The Campbell Institute: Safety leading indicators: A big data problem (part one)
The Campbell Institute at the National Safety Council is the EHS center of excellence. Built on the belief that EHS is at the core of business vitality, the Institute seeks to help organizations, of all sizes and sectors, achieve and sustain excellence. Learn more at thecampbellinstitute.org.
Companies that treat safety leading indicators as a “Big Data” problem are applying analytics techniques to steward the indicators that truly do lead to better safety outcome performance. They’ve decided to end a long stretch of time during which senior leaders have influenced behaviors by reacting strictly to lagging performance outcomes.
Given the explosion in data quantity over the past decade, the term “Big Data” has grown in prevalence. It’s an ambiguous term. Some refer to the term when alluding to an inordinately large set of structured relational data. Others consider the term to strictly mean data sets so large and complex that traditional data processing technologies are inadequate. In almost all cases, the mention of “Big Data” infers the use of analytics techniques to glean valuable insights from the data.
It’s this context of applying analytics to safety data that is the focus of this column. Companies that use this approach believe shifting the attention of senior leaders to focus upstream of lagging outcomes is a big problem and one that can be addressed with data – i.e., a big “data problem.”
The current state of safety data in most companies entails some site-level use of non-lagging measurements (often called leading indicators), but these metrics are typically NOT vetted with data and analytics for proving their merit to “lead” to better performance and are usually NOT rolled up to a regional, divisional or enterprise-level for senior leader stewardship.
The issue of calling workforce attention to non-vetted leading indicators is akin to a doctor prescribing drugs that have not been proven to work. Ensuring this doesn’t happen is a key reason for the Food and Drug Administration. But we don’t have an FDA for safety leading indicators. So companies are on their own to prove the effectiveness of a leading indicator before they prescribe it as medicine for safety performance.

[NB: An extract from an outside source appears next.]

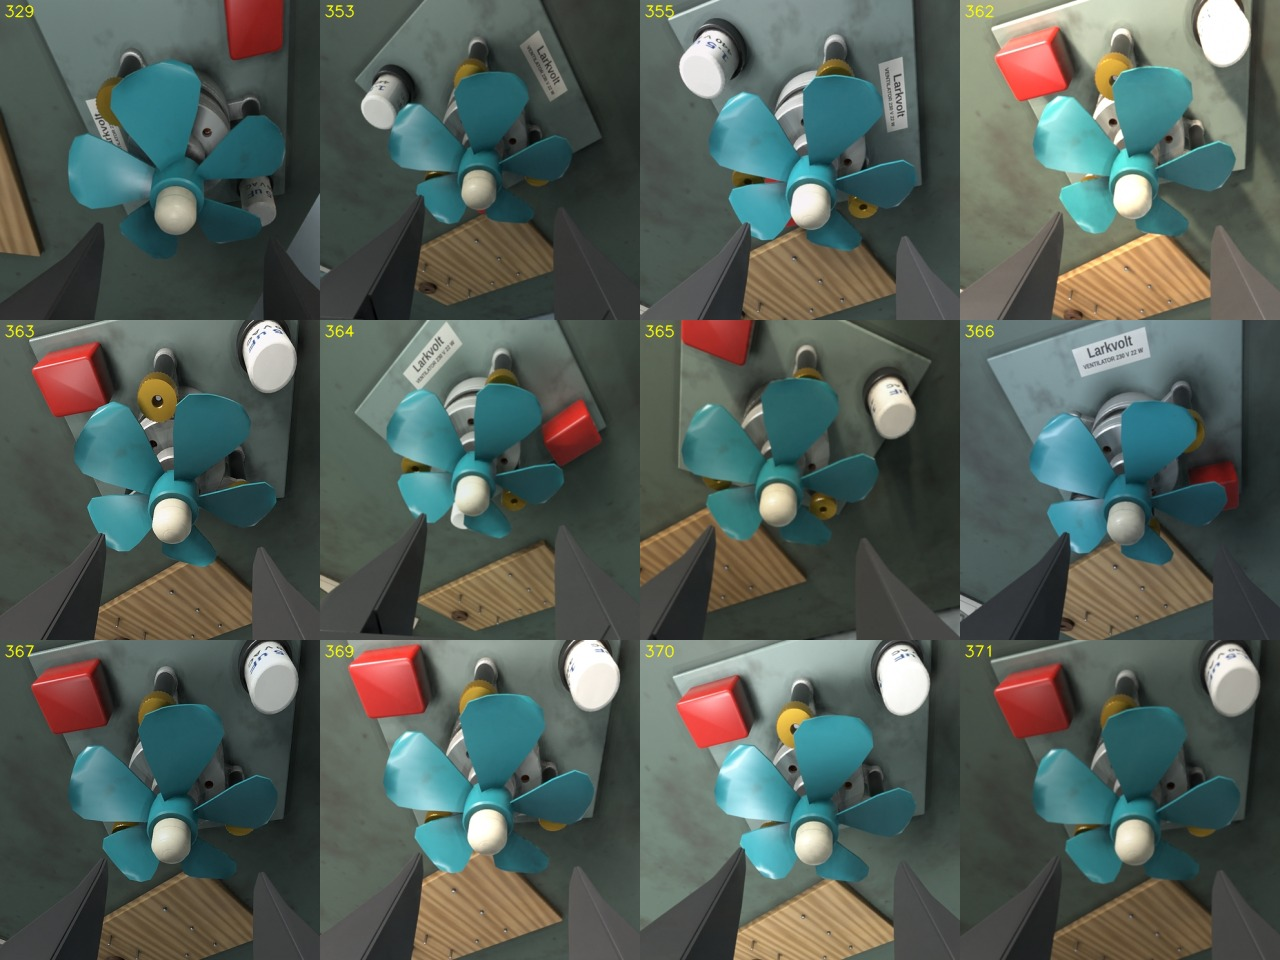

The issue of leading indicator “roll-up” sounds administrative in nature but it’s bigger than that. Top business leaders love to use numbers to drive their message. In lieu of leading indicators that roll-up, these leaders use the only numbers available – lagging metrics. Many papers have been written to attest to the perils of driving through a rear view only – so there’s no need to expand here.
It’s not a new idea to apply statistical methods for identifying the correlation between leading variables in safety and lagging safety performance outcomes. This has been done for years to convey the value of workforce perception surveys, behavioral observation programs, management system assessments, etc. So, what has changed?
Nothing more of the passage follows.